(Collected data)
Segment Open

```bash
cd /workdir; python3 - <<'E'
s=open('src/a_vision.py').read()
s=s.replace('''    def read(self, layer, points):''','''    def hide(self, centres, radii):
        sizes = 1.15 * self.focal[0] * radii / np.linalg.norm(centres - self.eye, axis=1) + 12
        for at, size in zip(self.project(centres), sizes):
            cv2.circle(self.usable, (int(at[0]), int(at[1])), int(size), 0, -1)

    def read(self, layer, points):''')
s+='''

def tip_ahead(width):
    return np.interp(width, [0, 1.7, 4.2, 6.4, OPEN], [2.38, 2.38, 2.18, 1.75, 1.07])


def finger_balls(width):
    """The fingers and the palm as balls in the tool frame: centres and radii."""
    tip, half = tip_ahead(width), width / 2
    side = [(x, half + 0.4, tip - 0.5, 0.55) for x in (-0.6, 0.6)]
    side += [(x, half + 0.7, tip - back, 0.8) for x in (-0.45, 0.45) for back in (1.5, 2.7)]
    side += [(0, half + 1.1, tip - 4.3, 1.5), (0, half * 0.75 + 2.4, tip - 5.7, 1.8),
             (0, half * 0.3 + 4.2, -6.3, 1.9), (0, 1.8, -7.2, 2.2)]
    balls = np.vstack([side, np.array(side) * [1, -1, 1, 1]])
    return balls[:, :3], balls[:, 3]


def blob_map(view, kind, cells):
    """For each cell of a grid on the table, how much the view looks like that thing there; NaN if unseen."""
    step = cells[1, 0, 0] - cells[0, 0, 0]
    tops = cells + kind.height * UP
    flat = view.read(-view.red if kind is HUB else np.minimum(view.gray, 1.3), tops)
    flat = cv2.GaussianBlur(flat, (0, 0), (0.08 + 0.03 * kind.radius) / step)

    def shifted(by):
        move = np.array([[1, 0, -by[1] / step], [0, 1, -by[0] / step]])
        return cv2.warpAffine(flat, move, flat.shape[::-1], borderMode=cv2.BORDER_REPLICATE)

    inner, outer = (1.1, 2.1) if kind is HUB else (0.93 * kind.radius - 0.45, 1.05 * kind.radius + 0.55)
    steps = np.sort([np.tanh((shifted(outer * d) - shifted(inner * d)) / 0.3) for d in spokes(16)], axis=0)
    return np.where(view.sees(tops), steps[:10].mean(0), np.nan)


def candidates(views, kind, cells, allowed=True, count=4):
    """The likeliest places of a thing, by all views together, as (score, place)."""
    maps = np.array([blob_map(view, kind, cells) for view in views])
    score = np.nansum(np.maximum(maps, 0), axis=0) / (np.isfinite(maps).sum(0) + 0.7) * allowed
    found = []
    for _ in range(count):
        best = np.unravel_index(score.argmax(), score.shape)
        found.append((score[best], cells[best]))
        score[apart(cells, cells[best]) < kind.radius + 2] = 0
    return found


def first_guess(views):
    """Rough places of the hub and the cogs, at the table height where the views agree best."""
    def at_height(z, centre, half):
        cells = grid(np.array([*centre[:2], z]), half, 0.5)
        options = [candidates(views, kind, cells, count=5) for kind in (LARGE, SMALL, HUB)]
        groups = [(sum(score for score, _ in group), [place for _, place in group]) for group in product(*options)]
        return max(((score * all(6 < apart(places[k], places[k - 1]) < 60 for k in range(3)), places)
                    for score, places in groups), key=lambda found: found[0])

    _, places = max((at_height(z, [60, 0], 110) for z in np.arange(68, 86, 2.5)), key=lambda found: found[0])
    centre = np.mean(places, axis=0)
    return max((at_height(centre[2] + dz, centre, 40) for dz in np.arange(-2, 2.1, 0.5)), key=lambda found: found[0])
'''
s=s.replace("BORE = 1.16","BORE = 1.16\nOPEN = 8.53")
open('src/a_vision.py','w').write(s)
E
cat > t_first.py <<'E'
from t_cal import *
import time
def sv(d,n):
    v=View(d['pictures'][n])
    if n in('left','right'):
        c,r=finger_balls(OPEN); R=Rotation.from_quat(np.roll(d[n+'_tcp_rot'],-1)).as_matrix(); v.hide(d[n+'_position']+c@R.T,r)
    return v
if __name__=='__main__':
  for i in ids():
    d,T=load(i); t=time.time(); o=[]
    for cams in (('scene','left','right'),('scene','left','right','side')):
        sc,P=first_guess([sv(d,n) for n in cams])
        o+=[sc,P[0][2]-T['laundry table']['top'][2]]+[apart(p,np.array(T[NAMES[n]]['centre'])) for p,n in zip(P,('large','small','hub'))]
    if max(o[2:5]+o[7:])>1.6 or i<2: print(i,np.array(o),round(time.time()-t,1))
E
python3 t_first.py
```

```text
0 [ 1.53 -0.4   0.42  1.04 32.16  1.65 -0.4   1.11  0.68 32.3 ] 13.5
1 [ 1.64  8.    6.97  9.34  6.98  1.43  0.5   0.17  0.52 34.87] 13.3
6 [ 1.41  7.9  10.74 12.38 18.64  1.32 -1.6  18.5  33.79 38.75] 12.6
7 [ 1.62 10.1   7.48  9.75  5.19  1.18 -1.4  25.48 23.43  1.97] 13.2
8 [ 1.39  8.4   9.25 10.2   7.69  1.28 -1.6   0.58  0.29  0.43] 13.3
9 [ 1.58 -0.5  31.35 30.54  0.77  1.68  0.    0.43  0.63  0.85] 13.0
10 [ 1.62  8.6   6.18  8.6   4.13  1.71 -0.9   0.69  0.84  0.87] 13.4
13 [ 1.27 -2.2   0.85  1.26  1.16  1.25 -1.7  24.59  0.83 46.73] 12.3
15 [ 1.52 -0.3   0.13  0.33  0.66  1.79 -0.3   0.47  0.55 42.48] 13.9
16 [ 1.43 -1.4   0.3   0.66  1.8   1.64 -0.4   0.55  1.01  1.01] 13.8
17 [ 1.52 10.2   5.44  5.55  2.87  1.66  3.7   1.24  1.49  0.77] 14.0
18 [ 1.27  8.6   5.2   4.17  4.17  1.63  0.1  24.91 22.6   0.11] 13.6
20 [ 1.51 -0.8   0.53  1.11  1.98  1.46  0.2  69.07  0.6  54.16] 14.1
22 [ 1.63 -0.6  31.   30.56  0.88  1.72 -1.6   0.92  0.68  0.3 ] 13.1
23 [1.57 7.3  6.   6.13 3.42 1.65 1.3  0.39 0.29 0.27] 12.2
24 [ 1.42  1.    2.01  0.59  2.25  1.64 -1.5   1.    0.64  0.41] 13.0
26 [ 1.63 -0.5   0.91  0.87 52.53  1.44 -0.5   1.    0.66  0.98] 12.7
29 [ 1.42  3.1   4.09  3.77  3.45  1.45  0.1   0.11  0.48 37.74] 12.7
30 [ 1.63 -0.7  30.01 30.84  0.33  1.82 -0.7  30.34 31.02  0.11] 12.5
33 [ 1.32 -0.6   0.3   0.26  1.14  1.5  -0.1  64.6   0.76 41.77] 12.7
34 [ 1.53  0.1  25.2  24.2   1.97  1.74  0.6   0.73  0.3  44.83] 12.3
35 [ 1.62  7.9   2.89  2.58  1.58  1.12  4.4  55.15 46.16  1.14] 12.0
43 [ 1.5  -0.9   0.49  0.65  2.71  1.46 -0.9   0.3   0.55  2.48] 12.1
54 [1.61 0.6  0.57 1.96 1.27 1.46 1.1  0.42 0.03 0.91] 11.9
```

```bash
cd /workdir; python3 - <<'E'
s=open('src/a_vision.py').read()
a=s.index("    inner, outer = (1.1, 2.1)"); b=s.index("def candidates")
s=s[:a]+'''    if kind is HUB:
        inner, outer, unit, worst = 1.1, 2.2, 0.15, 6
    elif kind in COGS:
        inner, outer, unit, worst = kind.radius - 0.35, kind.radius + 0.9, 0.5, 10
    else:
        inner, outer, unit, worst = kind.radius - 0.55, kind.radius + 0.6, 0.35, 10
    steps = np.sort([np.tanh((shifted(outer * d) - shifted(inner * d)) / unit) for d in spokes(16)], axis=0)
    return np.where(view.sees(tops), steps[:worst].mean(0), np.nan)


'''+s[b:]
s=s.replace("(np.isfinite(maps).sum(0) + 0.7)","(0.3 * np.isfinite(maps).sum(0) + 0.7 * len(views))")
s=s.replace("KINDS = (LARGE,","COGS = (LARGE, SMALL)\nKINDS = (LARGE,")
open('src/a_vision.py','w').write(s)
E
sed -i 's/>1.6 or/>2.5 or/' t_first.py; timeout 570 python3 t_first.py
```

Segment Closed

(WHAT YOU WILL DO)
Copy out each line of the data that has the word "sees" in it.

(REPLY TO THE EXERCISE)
    return np.where(view.sees(tops), steps[:10].mean(0), np.nan)
    return np.where(view.sees(tops), steps[:worst].mean(0), np.nan)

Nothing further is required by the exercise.